Segerseni was an ancient Egyptian or Nubian chieftain of Nubia, likely reigning concurrently with the end of the 11th and beginning of the 12th Dynasty during the early Middle Kingdom.

==Attestation==
Segerseni is attested by one or two rock inscriptions discovered in Umbarakab (Khor-Dehmit) in Lower Nubia. Segerseni's throne name as given on the inscriptions remains in doubt as it was roughly carved and became badly weathered over time. It could be Menkhkare or Wadjkare. The former is now regarded as more probable. One of Segerseni's inscriptions possibly records a war in the unidentified region of Persenbet.

Segerseni is not attested on any of the Egyptian king lists.

==Biography==
Even though Segerseni adopted the titles of an Egyptian pharaoh, there is no evidence of him outside of Nubia. He was thus most likely a pretender to the Egyptian or Nubian throne headquartered in Lower Nubia, during a politically troubled period: either at the beginning of the First Intermediate Period, during the Second Intermediate Period, or in the time span including the reign of Mentuhotep IV of the 11th Dynasty and the early reign of Amenemhat I of the 12th Dynasty. The latter possibility is seen as more probable by Egyptologists. In particular, these two rulers seem to have had problems in being universally recognized as legitimate pharaohs.

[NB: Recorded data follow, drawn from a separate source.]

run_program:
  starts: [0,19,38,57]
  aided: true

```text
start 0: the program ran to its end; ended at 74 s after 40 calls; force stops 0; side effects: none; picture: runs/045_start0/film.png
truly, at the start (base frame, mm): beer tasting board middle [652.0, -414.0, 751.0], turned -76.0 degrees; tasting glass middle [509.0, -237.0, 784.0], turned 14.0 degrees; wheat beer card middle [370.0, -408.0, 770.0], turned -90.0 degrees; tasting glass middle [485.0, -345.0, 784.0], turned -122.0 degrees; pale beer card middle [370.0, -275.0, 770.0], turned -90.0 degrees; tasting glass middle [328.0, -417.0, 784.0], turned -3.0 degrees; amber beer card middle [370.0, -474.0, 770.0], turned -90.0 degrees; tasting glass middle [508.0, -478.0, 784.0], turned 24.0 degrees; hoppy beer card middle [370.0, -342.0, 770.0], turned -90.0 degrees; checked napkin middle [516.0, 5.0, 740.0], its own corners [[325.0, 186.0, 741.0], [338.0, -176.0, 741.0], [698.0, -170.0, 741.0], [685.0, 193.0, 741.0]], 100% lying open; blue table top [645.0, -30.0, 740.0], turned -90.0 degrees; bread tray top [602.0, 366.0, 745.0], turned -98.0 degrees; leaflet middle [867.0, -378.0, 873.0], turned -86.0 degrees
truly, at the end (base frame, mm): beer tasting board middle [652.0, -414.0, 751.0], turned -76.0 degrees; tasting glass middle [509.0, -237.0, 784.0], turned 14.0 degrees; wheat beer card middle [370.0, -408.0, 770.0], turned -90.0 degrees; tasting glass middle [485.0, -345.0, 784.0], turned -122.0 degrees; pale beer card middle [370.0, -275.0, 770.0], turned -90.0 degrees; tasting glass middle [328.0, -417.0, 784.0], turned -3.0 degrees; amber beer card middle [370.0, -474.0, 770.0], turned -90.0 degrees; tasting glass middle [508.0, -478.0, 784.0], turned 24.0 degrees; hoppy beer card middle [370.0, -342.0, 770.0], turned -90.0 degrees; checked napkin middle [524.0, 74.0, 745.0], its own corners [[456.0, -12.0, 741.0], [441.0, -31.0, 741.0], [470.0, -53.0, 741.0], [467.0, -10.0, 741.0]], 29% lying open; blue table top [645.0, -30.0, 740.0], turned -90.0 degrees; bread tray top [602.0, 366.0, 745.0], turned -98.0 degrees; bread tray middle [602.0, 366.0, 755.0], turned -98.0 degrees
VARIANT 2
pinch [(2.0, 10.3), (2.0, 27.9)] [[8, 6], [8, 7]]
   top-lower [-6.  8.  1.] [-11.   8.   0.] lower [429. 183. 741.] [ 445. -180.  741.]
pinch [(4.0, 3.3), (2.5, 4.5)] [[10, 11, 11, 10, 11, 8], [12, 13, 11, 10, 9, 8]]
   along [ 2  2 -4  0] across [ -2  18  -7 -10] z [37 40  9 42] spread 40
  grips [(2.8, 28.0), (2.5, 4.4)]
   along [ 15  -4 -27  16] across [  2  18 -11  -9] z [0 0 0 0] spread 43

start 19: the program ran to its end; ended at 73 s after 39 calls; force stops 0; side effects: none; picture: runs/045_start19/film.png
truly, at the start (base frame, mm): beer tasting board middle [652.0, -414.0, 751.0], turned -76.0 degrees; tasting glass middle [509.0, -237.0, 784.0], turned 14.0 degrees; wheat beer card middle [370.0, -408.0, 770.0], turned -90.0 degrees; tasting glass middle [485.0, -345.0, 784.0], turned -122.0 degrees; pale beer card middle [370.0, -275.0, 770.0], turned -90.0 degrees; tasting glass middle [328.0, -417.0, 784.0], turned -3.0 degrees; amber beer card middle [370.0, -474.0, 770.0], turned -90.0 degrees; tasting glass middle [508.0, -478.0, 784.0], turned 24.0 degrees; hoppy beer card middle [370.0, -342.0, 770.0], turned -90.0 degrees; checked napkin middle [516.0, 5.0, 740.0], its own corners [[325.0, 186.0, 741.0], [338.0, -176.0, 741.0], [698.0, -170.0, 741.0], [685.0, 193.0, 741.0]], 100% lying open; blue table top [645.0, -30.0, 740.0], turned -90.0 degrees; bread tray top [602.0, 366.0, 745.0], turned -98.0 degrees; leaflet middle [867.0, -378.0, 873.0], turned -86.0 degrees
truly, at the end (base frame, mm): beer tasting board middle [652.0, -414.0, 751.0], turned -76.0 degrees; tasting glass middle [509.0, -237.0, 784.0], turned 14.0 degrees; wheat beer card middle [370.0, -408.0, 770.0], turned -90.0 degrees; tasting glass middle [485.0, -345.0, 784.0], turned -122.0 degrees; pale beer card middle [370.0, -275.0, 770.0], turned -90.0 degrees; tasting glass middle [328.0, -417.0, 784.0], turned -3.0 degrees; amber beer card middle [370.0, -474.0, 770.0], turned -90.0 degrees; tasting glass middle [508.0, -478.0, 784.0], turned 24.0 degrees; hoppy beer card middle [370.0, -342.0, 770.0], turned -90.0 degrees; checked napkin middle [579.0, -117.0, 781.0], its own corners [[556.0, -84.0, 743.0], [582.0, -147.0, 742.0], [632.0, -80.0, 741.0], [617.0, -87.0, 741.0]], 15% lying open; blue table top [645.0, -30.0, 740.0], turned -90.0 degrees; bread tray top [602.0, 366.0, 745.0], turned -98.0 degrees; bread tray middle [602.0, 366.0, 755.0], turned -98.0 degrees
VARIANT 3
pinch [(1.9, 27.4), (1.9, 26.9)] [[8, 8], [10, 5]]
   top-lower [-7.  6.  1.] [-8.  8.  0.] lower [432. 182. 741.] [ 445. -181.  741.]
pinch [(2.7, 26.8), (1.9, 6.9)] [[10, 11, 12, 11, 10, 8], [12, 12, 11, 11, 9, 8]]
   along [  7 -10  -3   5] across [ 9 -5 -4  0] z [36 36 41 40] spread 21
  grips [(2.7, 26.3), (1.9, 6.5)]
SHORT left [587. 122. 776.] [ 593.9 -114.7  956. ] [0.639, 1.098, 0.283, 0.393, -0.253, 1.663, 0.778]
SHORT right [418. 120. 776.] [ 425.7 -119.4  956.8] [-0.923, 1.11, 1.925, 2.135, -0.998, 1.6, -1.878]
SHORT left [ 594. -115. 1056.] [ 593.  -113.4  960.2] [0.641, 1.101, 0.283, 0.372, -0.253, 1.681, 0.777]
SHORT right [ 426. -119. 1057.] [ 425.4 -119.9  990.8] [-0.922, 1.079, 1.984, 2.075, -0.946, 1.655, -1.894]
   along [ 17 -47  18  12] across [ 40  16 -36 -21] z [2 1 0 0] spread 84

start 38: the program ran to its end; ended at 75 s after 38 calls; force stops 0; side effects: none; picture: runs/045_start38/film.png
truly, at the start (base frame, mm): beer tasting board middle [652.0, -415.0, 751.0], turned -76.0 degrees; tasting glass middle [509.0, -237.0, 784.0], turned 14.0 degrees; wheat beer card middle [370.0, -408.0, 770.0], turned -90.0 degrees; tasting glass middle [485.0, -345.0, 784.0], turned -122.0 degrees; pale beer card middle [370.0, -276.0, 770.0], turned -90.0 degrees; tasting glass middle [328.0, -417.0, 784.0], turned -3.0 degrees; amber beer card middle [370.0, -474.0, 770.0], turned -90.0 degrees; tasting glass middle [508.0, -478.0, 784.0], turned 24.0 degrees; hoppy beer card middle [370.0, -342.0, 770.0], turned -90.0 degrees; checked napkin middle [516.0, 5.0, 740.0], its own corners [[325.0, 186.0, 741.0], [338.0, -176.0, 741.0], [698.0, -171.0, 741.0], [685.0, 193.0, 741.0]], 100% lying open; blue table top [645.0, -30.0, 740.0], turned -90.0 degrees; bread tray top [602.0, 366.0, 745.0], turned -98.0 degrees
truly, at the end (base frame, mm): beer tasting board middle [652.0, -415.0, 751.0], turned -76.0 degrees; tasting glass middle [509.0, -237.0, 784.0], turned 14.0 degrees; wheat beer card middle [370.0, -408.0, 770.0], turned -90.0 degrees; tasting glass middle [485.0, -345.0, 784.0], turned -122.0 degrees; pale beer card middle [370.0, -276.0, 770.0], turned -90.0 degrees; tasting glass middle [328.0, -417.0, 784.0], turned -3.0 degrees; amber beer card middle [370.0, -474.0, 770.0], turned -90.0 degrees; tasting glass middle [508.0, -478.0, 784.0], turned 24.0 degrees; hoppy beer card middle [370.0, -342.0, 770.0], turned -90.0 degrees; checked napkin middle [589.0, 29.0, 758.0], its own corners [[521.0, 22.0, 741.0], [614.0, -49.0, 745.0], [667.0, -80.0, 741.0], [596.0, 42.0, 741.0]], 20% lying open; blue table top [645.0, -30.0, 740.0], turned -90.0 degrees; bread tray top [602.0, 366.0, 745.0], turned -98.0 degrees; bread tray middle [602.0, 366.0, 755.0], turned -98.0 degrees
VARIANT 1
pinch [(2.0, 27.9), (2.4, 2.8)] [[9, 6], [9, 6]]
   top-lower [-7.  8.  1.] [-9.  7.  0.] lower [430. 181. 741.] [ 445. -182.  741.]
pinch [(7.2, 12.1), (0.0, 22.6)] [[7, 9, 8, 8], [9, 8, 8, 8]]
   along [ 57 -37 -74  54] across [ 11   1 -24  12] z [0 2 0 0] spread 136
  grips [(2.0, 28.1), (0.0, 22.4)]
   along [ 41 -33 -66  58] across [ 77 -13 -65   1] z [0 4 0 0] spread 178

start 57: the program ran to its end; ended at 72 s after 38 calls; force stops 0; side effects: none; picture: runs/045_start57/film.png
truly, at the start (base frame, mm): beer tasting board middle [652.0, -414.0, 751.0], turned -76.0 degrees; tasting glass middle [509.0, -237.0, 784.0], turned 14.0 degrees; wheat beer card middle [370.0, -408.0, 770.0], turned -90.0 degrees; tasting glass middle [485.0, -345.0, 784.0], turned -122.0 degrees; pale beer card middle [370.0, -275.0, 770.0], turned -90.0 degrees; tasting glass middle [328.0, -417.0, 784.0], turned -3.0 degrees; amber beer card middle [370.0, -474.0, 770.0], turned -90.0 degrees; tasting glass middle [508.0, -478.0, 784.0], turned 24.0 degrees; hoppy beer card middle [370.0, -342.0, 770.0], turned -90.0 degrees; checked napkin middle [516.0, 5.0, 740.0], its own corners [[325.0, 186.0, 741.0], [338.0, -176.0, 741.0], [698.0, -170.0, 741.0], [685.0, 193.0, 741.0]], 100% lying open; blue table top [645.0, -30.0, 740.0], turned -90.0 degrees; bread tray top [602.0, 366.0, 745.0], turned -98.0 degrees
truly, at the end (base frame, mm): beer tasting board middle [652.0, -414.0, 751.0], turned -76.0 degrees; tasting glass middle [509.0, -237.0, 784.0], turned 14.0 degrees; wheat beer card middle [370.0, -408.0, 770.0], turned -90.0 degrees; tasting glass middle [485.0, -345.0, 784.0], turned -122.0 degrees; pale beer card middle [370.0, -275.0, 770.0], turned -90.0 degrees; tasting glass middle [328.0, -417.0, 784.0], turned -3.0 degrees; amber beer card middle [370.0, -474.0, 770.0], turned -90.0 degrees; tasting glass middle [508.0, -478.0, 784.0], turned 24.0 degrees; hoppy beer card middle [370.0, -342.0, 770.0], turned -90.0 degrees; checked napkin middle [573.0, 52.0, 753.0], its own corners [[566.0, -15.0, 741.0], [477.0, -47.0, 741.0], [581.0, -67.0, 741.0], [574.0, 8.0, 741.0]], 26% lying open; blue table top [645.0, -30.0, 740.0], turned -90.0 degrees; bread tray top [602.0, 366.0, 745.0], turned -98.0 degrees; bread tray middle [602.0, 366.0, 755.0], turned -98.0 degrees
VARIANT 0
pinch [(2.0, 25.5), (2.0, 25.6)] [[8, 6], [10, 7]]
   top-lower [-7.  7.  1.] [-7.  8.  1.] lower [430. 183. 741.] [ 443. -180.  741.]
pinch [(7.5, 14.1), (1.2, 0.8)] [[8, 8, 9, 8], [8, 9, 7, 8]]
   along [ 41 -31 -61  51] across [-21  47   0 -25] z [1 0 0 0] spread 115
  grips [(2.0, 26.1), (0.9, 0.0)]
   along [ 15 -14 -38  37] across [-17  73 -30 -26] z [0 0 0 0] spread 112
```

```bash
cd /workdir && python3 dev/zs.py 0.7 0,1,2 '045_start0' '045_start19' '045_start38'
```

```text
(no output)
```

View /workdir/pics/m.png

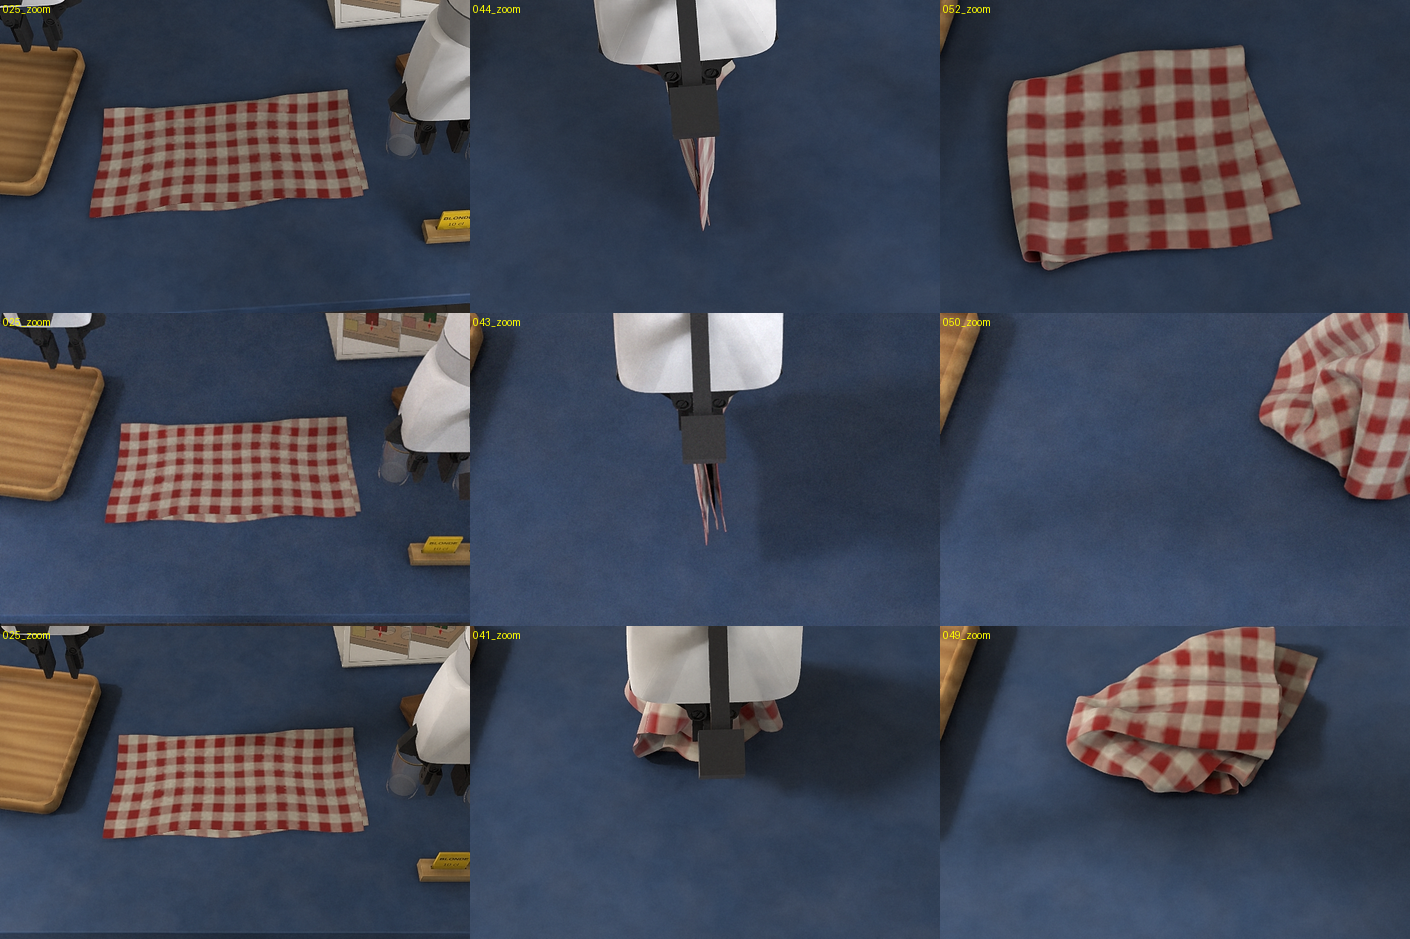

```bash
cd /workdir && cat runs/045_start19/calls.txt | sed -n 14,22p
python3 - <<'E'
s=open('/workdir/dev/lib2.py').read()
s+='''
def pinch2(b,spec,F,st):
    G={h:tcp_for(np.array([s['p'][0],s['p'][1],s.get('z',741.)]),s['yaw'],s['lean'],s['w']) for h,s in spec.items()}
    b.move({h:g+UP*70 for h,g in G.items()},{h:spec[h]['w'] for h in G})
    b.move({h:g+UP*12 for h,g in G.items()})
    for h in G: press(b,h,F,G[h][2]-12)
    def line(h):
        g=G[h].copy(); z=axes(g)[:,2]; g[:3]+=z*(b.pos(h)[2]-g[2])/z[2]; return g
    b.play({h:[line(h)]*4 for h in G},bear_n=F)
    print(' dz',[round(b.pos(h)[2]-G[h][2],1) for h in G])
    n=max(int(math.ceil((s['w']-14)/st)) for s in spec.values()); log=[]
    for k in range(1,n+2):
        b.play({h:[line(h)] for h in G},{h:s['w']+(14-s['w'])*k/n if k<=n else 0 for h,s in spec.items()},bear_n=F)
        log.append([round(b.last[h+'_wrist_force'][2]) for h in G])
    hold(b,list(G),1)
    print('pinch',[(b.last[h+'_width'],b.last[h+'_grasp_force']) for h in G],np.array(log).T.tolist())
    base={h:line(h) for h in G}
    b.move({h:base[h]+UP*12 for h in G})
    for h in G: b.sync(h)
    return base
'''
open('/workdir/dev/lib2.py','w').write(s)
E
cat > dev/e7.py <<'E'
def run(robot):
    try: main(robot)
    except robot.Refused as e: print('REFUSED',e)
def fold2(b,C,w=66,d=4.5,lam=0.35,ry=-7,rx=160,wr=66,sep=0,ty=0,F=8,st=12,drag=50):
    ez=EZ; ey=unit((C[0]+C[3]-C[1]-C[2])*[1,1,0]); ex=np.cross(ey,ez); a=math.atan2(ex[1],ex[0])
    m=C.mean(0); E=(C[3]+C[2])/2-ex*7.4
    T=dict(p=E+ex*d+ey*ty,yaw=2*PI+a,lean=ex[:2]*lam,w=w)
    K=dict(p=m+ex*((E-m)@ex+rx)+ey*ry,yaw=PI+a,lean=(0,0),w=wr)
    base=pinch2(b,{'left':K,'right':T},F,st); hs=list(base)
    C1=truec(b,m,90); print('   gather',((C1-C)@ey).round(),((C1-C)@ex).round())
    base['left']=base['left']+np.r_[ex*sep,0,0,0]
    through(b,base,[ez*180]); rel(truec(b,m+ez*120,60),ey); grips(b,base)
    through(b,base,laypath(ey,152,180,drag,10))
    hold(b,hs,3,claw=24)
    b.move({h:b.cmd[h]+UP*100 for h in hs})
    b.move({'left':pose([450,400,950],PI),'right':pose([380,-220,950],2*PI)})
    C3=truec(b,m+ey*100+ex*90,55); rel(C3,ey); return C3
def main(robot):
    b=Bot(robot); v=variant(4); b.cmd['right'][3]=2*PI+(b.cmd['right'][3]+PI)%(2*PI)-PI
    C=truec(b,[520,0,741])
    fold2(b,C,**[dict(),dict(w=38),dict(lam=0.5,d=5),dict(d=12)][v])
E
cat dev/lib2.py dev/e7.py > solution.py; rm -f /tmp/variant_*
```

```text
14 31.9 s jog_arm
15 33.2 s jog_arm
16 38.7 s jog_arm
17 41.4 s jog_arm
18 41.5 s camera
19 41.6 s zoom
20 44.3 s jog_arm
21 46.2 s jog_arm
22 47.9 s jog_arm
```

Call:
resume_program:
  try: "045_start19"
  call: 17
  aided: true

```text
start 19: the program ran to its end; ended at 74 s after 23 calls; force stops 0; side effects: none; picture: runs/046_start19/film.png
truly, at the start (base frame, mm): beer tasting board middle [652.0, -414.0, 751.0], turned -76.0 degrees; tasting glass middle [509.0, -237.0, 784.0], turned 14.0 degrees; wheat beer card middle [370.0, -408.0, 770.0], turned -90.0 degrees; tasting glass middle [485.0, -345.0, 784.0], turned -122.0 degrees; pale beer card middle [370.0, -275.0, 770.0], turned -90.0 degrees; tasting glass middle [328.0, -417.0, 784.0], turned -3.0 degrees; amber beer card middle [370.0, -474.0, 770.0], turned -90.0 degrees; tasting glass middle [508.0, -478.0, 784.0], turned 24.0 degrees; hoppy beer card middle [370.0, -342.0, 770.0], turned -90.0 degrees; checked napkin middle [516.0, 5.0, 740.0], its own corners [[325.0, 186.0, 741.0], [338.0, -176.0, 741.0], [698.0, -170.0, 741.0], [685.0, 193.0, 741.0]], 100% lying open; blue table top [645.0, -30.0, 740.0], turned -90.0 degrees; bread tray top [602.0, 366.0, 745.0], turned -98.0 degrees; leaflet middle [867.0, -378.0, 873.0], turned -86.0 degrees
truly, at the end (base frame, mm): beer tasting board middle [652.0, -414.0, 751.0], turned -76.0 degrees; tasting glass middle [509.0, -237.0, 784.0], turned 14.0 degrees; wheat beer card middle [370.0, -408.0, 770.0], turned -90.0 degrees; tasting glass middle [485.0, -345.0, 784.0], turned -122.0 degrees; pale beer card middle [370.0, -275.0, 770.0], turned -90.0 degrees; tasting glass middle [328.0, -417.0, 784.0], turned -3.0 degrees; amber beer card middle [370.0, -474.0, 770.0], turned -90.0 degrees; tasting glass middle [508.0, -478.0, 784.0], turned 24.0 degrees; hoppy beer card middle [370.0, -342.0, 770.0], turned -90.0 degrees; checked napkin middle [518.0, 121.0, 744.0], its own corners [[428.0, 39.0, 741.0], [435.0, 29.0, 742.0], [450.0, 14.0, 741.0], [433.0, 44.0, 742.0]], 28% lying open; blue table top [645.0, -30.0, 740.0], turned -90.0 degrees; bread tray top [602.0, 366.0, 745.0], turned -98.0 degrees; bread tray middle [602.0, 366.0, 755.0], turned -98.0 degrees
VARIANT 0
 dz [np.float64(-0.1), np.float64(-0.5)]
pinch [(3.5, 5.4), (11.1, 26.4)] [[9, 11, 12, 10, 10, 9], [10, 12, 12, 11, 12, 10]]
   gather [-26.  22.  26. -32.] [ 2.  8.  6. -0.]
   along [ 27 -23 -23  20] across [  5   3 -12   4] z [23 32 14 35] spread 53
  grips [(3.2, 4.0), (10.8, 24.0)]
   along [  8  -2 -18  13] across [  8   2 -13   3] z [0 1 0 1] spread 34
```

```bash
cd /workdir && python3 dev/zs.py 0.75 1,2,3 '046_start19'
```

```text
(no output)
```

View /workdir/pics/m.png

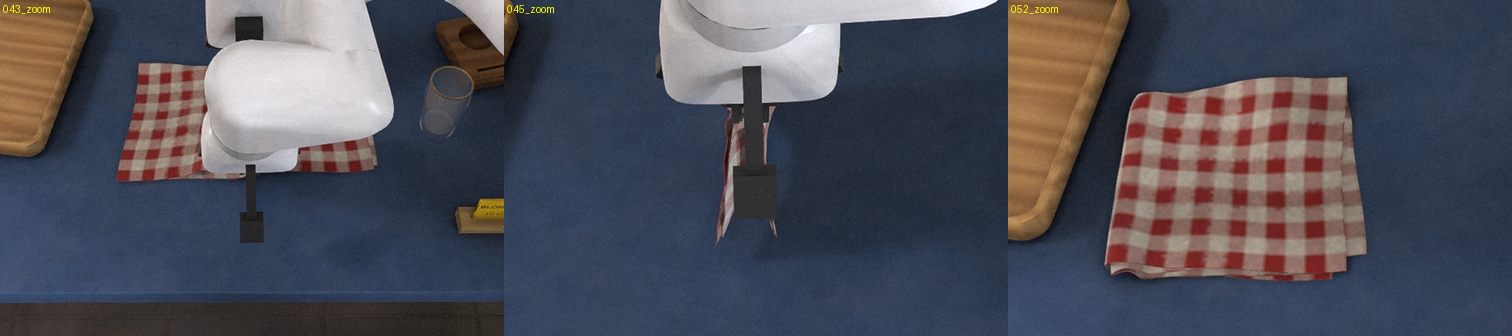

It is known that Amenemhat I dispatched Khnumhotep I, the faithful Great Chief of the Oryx nome (the 16th nome of Upper Egypt) at Elephantine to Nubia in order to wipe out the last resistance against him there, but it is not known with certainty who was the leader of this resistance. It remains conjectural to posit that it was Segerseni. Furthermore, two other rulers based in Nubia, Iyibkhentre and Qakare Ini are known, likely from the same time period. They were both likely pretenders to the Egyptian throne, and the relationships between them and Segerseni are unknown. If Segerseni was indeed Amenemhat I's foe, he could have been fighting on Mentuhotep IV's side or for his own Nubian realm. Indeed, Nubia had gained its independence during the First Intermediate Period, as indicated by the military campaigns of Mentuhotep II in the region, only 40 years prior to Segerseni's conjectured lifetime.